Dewan Kerajinan Nasional Daerah (Dekranasda) Provinsi Bali tengah menggenjot penguatan ekosistem kain tenun tradisional endek khas Jembrana. Melalui pendekatan terintegrasi yang menggabungkan aspek seni, bisnis, dan perlindungan hukum, langkah ini diambil guna meningkatkan nilai ekonomi komoditas lokal tersebut sekaligus menjamin keberlangsungan hidup para perajin tradisional.
Ketua Dekranasda Bali, Putri Koster, mengungkapkan kekhawatirannya terhadap minimnya regenerasi penenun saat ini. Masalah tersebut disinyalir terjadi karena ketidakseimbangan antara rumitnya proses produksi tenun manual dengan nilai ekonomi atau harga jual yang diterima oleh para perajin di pasar. Hal ini disampaikannya dalam acara bincang-bincang di Radio Dirgantara Jembrana sebagai bagian dari rangkaian Dekranasda Bali Fashion Road Show.
Untuk mengatasi hambatan tersebut, Dekranasda berkomitmen untuk mengawal standarisasi harga agar sebanding dengan kualitas karya yang dihasilkan. Selain penyesuaian harga, perlindungan hukum berupa hak cipta atas motif khas daerah dinilai krusial. Kebijakan ini bertujuan menjaga identitas kultural setiap wilayah di Bali dari klaim pihak luar dan eksploitasi tanpa izin.

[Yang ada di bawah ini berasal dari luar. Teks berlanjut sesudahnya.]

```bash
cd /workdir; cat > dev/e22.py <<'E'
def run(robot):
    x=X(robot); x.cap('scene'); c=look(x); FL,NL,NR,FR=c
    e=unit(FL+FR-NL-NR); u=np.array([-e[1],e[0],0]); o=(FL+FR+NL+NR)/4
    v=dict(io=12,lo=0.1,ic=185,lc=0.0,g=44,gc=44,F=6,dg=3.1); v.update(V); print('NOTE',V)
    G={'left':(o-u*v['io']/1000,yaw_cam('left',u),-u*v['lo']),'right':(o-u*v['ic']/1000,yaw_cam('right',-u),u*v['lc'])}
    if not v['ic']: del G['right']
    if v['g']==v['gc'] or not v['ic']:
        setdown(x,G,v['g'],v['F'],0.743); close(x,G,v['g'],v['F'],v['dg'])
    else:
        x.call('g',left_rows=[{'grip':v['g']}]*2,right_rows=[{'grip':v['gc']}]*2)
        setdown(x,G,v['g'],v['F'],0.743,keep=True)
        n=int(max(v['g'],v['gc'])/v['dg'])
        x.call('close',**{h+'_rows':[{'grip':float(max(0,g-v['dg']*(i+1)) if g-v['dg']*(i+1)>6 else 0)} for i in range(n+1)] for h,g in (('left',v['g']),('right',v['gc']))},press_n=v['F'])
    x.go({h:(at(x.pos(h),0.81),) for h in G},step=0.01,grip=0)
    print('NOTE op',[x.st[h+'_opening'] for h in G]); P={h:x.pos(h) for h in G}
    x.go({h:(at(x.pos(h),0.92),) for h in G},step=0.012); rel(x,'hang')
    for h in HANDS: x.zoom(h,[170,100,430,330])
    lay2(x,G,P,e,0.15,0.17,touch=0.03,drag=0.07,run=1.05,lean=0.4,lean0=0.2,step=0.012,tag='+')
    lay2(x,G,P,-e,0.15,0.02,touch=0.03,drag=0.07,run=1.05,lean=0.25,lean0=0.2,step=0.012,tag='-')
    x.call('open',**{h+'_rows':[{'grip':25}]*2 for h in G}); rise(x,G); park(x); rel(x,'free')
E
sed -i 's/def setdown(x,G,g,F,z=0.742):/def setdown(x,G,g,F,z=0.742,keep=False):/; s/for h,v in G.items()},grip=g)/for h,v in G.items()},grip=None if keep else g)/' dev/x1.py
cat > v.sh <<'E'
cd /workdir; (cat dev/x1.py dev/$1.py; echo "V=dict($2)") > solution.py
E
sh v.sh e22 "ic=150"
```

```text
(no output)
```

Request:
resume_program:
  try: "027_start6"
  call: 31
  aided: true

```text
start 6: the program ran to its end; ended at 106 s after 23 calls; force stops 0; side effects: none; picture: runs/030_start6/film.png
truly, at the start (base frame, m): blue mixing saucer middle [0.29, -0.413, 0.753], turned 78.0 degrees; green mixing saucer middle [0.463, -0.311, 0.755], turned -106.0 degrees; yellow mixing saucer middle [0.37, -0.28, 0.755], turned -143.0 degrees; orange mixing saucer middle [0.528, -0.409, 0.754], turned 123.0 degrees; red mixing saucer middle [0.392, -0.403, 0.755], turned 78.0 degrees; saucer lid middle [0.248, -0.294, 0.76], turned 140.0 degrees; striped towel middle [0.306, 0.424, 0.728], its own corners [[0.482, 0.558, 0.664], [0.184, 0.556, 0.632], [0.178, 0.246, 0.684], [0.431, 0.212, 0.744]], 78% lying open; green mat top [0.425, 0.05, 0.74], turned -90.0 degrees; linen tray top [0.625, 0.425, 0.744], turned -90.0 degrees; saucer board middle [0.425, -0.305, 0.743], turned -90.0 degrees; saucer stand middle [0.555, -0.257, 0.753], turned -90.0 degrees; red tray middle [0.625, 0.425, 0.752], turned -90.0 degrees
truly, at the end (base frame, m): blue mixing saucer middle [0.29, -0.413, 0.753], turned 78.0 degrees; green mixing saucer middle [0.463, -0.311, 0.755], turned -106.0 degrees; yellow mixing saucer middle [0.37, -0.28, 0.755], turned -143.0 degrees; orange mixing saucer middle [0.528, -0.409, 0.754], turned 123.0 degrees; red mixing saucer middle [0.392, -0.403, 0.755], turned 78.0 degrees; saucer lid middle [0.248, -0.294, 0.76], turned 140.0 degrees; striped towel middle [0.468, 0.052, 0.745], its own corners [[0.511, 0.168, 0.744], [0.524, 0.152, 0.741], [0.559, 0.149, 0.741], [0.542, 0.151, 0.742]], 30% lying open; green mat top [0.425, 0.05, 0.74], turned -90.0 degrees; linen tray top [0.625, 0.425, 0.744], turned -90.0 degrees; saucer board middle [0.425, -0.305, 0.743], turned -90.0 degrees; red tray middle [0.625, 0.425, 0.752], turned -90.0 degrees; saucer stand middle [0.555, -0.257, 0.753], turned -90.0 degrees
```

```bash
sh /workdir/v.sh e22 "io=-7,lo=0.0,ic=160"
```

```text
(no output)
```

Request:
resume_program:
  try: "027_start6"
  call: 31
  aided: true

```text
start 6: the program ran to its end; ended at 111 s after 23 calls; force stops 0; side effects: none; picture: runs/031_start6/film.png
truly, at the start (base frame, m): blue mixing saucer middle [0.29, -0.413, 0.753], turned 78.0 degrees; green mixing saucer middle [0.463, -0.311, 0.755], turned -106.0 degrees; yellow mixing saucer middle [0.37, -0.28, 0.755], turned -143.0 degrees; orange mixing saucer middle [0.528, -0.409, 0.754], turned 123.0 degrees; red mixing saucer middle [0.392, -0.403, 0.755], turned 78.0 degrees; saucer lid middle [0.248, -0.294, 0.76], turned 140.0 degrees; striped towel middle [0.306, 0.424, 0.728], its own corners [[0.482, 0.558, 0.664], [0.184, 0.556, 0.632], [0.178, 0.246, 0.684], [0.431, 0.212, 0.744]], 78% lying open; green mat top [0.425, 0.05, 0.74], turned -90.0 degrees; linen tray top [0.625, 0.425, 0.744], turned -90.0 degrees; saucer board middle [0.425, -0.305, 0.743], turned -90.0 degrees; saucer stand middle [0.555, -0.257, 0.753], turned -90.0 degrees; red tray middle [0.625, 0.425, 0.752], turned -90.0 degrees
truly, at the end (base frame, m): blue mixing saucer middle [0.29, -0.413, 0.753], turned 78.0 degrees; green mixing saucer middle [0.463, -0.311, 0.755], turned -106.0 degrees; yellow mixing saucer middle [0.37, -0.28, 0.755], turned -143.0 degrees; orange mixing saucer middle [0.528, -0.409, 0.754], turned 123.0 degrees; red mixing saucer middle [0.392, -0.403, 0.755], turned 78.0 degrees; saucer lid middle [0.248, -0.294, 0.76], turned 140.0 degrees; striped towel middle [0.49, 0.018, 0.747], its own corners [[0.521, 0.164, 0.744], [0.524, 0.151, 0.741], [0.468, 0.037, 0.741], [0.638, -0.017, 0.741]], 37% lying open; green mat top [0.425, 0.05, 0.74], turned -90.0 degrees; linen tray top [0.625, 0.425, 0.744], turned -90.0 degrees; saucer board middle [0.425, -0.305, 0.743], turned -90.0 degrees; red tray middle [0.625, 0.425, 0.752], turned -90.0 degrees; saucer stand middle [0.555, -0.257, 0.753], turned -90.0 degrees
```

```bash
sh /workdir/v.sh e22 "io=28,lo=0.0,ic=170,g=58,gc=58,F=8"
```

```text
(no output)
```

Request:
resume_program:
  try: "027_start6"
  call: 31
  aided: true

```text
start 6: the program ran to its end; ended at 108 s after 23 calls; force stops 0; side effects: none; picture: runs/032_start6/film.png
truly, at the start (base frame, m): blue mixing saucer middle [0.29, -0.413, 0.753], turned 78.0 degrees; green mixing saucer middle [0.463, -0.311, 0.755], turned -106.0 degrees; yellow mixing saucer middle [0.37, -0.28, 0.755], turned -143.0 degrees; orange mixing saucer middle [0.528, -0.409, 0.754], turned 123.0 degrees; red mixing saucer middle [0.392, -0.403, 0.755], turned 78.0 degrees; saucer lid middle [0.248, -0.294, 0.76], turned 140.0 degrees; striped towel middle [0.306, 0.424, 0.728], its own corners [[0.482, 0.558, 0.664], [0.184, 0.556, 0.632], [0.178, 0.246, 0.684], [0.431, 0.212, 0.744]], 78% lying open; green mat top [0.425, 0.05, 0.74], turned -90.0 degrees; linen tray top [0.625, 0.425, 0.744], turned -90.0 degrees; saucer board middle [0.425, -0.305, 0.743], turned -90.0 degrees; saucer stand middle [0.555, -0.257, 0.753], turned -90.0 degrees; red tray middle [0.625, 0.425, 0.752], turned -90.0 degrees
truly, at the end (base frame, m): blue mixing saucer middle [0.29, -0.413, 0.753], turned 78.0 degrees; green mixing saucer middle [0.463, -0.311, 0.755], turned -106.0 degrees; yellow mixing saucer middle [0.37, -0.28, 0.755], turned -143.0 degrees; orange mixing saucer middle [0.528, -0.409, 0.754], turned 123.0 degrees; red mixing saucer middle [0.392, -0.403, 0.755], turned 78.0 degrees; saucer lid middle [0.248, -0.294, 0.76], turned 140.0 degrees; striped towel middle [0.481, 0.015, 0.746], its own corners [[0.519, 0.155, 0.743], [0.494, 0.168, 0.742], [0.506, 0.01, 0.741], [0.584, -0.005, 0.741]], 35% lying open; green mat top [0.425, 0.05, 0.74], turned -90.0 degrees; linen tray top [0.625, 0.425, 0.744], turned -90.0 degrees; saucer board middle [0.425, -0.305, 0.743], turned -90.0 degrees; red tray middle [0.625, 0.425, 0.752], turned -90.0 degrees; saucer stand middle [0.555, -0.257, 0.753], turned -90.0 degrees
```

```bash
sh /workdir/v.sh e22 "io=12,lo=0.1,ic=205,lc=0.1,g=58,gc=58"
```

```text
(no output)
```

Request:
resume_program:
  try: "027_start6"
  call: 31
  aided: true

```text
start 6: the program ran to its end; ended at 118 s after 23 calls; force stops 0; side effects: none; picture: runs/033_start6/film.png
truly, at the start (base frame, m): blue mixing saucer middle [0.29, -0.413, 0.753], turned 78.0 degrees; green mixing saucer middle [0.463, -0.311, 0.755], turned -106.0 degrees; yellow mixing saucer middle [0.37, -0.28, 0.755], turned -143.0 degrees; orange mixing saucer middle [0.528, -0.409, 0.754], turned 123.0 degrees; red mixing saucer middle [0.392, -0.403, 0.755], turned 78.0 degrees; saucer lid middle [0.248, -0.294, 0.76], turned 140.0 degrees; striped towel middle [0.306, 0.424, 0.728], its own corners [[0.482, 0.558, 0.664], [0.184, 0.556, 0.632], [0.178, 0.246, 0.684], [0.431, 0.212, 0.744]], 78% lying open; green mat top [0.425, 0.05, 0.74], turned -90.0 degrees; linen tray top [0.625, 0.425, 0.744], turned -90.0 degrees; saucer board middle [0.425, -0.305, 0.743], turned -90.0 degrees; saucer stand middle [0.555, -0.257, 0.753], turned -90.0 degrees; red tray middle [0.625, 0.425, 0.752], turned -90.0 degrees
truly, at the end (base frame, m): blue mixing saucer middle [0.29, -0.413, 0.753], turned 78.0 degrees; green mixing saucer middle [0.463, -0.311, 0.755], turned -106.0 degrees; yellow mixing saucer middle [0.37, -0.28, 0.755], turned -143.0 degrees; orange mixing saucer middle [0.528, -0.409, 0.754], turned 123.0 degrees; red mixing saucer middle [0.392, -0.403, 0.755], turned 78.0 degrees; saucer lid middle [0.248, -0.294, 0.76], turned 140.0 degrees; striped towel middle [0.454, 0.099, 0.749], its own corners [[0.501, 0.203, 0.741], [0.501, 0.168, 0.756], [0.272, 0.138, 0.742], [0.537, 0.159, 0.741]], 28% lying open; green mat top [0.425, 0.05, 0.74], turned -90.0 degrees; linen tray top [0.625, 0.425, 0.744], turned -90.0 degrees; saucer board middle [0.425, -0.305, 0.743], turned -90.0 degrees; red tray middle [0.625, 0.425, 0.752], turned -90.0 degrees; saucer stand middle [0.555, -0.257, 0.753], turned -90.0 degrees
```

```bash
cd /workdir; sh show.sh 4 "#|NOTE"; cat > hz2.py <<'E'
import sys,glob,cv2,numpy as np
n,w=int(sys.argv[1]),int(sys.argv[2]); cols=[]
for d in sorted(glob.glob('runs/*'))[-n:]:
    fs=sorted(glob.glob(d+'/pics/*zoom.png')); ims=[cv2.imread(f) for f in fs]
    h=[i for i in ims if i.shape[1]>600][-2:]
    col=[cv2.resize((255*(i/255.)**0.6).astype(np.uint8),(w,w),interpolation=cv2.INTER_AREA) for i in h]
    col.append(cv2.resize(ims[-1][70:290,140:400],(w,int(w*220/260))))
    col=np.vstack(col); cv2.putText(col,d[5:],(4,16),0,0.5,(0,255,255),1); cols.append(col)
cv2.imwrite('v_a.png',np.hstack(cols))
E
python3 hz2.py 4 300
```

Putri Koster menjelaskan bahwa konsep pengembangan ini disebut sebagai trilogi fesyen. Aspek seni bertugas menjaga kemurnian budaya, aspek bisnis menjamin kesejahteraan ekonomi perajin, sementara aspek hukum memberikan payung perlindungan bagi karya cipta mereka. Ia juga mengimbau masyarakat Bali untuk aktif membeli produk lokal agar roda perekonomian perajin di tingkat akar rumput tetap berputar dinamis.
Meskipun penuh tantangan, tren penggunaan kain endek menunjukkan tren positif dengan semakin meluasnya pemanfaatan kain ini dalam busana modern. Melalui berbagai ajang promosi seperti Bali Fashion Road Show dan Bali Fashion Week, kain endek kini tidak hanya diminati oleh masyarakat lokal, melainkan juga mulai menarik perhatian wisatawan domestik hingga pejabat negara dari luar daerah.